Having seen all the various types of use of this term in the flute repertoire in the first half of the 18th century, beginning with doubles by Jacques-Martin Hotteterre in his Airs et Brunettes (1721), continuing with occasional doubles in instrumental suites, for instance for the Courante in Suite no. 3 from the Premier livre de pieces by Hotteterre, and finishing with a set of four doubles by Johann Joachim Quantz for a Sarabande in his Fantasies and Preludes, Giedde I.45, 
I started to wonder, whether the term was used interchangeably in general, or whether there were any differing elements in the style and in the ways of varying the melody. Later in her article, Garden points out that the term was used not only as a technique, but also as a title (double) for the embellished version (sometimes also second couplet) as an opposition to the simple version (simple). In the root of the word double, she sees also the closest connection to other expressions, such as diminution or division, terms used for varying the melody, based on dividing notes in the smaller note values.2

 

One of my assumptions in the study of doubles in the repertoire for traverso, was a thought that the term double could have been used simply for the second version of the melody, its first and only variation, as seen in the Air and Brunettes by Hotteterre, or in the instrumental dance suites, where in the majority of instances only a single variation for a specific movement can be found. The hypothesis that double signifies an alone-standing variation of a song or a dance, could be objected immediately by observing that Hotteterre himself provides occasionally another varied melody, which is called simply Autre double, following the first double. Similarly, Michel Blavet in his Premier recueil de pieces (1744) uses the term double for a set of three different variations for different voices, but in one instance he uses the term variation for the only embellished version of Menuet Le Cupis, which could otherwise be called double. These examples already provided me with enough evidence to conclude that terms double and variation were indeed used interchangeably, and my further investigation was directed more to the various styles of embellishing the melody.

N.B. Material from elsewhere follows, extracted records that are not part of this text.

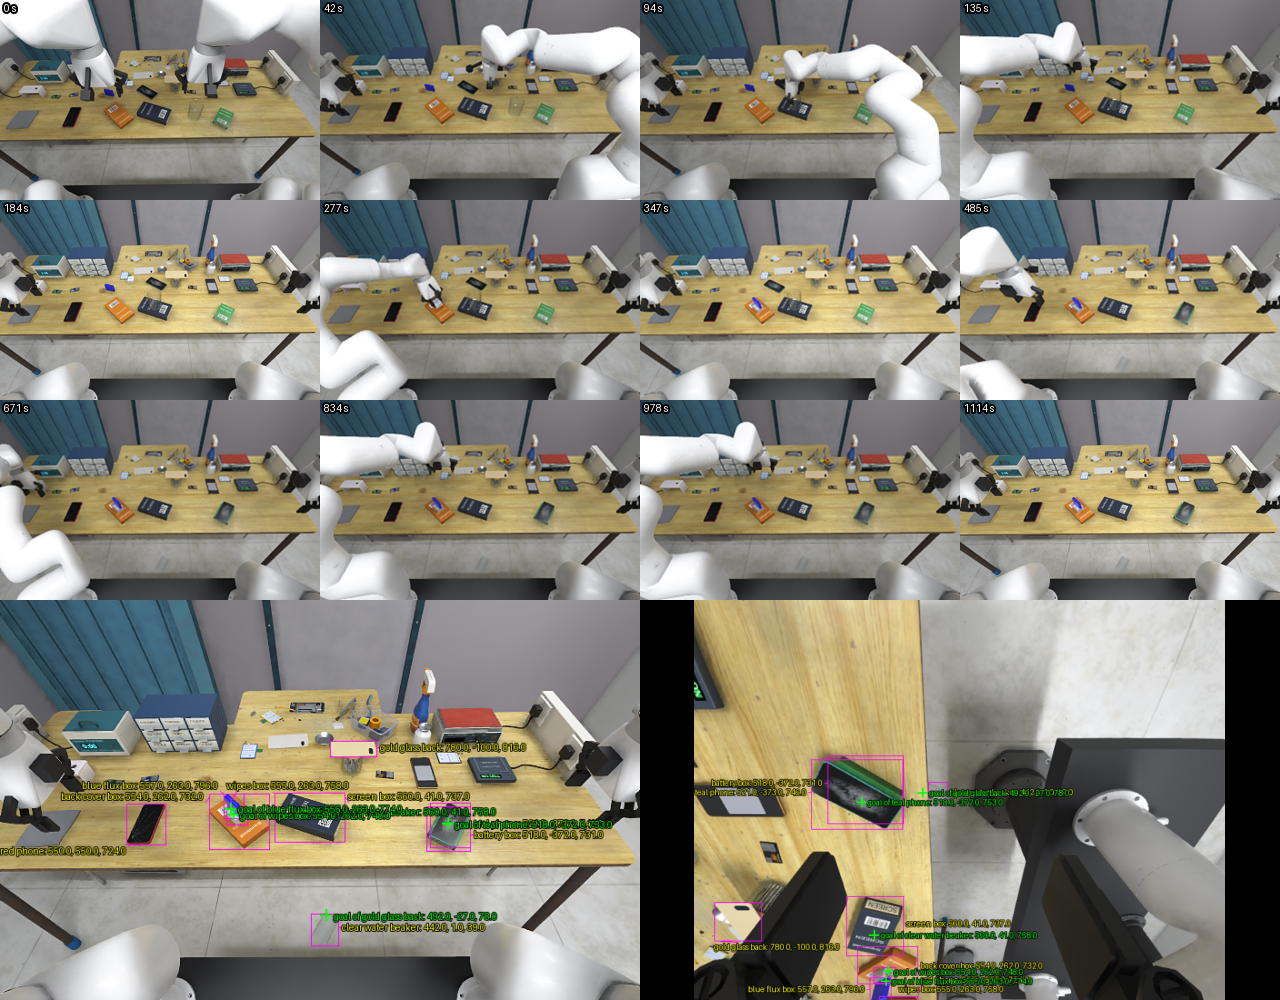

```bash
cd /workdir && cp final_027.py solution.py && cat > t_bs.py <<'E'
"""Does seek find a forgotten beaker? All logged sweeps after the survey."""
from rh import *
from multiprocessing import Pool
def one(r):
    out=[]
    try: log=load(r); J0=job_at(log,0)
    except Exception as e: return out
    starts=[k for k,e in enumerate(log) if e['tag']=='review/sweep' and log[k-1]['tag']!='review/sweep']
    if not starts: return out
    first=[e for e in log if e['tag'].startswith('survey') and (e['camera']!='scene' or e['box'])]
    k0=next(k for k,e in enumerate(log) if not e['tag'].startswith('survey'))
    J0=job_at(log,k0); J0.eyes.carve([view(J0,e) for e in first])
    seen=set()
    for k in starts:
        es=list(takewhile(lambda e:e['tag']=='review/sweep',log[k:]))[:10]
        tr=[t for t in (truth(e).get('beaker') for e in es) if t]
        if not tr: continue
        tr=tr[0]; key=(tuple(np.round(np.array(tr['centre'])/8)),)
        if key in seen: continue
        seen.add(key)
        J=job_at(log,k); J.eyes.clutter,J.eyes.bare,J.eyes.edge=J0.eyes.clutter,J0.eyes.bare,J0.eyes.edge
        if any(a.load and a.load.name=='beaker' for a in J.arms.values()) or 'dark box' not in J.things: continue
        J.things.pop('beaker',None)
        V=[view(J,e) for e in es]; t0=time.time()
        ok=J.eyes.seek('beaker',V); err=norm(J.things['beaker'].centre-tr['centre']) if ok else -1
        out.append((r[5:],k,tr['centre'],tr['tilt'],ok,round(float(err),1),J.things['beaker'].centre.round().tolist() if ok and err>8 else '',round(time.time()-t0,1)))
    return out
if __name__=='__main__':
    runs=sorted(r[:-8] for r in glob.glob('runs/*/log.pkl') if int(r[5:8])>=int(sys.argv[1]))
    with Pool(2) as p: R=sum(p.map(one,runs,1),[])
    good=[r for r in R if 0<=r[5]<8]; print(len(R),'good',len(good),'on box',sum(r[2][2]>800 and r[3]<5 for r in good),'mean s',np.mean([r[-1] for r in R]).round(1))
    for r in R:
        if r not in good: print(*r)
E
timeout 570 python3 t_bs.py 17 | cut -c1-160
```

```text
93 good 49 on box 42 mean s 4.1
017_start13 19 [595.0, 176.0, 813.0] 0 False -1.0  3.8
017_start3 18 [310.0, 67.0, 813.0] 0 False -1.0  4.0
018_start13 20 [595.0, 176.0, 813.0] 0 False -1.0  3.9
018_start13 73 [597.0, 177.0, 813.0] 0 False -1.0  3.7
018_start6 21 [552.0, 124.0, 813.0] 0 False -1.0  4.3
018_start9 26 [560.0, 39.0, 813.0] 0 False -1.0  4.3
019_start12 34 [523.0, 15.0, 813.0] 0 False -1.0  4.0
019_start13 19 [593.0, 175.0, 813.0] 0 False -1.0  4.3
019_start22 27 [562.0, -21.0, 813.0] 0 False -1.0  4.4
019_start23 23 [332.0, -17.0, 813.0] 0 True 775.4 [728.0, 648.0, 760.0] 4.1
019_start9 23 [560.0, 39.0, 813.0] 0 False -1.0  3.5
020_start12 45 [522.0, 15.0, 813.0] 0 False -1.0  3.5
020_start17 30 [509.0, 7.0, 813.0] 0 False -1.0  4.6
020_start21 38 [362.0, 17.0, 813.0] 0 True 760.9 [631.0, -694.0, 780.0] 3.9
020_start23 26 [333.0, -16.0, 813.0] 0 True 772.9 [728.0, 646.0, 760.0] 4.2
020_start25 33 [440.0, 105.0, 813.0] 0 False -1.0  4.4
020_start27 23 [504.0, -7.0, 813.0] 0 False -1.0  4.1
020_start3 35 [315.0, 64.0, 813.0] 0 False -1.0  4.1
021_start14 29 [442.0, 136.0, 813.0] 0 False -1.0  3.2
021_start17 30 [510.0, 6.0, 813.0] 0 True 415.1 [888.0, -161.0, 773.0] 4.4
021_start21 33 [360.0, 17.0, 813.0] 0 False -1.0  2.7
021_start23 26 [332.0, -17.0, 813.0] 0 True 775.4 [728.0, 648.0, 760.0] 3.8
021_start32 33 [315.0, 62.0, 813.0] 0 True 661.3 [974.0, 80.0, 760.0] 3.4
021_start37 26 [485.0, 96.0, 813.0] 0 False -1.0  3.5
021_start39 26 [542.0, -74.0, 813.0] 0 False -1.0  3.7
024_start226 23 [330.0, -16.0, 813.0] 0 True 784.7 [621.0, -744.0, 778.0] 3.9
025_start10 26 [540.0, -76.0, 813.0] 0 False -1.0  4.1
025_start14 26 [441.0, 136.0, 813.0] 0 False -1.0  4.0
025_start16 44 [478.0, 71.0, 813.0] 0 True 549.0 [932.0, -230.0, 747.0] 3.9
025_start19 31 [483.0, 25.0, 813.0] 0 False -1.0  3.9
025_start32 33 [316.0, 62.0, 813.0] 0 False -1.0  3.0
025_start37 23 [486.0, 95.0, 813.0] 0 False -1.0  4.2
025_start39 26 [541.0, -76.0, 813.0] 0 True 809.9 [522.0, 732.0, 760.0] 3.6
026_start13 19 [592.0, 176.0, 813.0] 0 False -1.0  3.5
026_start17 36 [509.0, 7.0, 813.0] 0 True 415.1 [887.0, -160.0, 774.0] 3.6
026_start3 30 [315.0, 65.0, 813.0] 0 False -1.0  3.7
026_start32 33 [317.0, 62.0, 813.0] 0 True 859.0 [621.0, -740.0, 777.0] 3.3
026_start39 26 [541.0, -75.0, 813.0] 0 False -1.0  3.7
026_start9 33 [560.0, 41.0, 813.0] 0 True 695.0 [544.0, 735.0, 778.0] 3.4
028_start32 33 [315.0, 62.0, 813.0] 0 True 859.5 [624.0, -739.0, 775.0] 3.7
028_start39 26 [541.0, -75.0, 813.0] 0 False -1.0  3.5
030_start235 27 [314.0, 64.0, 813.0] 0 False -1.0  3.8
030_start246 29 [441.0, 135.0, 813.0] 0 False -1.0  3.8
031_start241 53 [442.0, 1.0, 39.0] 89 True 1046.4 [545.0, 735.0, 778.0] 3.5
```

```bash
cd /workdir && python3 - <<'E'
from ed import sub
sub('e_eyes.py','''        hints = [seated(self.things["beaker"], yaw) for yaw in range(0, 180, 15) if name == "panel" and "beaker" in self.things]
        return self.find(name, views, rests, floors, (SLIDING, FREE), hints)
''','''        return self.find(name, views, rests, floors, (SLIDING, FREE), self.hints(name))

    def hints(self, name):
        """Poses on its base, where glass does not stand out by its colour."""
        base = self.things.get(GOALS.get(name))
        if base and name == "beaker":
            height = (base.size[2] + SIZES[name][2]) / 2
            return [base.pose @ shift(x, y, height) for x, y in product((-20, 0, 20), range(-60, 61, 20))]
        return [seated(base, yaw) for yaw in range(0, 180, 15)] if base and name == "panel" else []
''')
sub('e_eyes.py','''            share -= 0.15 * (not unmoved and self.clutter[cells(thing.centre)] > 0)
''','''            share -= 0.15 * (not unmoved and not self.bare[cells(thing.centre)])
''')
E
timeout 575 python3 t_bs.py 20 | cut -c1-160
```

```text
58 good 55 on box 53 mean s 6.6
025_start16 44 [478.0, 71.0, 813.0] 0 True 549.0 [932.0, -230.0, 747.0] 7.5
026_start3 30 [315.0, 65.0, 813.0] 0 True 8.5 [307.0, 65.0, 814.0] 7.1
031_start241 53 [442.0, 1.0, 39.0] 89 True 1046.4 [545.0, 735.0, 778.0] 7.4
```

Definitions of the terms double and variation in the musical lexicons and dictionaries from the 18th and 19th centuries


For a deeper understanding of the contexts of the used expressions and the development of their use, it was necessary for me to search in the period dictionaries, and to compare their definitions of both terms.

Sebastien de Brossard in his Dictionnaire de musique (Paris, 1703), which was later translated to English by James Grassineau in his Musical Dictionary (London, 1740),3 links the term double to second couplet, used mainly in vocal music, but also to the term diminution in the instrumental music. He distinguishes two ways of varying the melody: by diminishing the note values and by the use of embellishments. He points out that the main melody should always be recognizable and at the same time by using the word substance (le fond) he refers not only to the shape of the main melody, but also to its character.4

 

VARIATIO. Latin term, or VARIAZIONE. Italian term, properly meaning DIFFERENCE, Change, Variety, etc. But in Music, we call it VARIATION. The different ways of playing or singing an Air, either by subdividing the Notes into several of lesser value, or by adding embellishments, etc. in such a way however that we can always recognize the substance of this Air, which we call the Simple, through so to speak these enrichments, which some call Embroideries. Thus, for example the different Couplets of the Folies d'Espagne, the Chacones, the Passacailles, sometimes the Gavottes, etc. are so many Variations: Thus, these double or second Couplets of the Airs of old Boësset, of Messieurs Lambert, Bacilly, etc. As also a quantity of Diminutions of Courantes, of Gavottes and other Pieces of Lute, of Harpsichord, etc. these are true Variations. We often find this Term in the Books of the Italians, especially in those which contain Pieces for Violin alone.5

 

This notion, regarding the character of a melody, became a very important aspect for my further treatment of invented doubles.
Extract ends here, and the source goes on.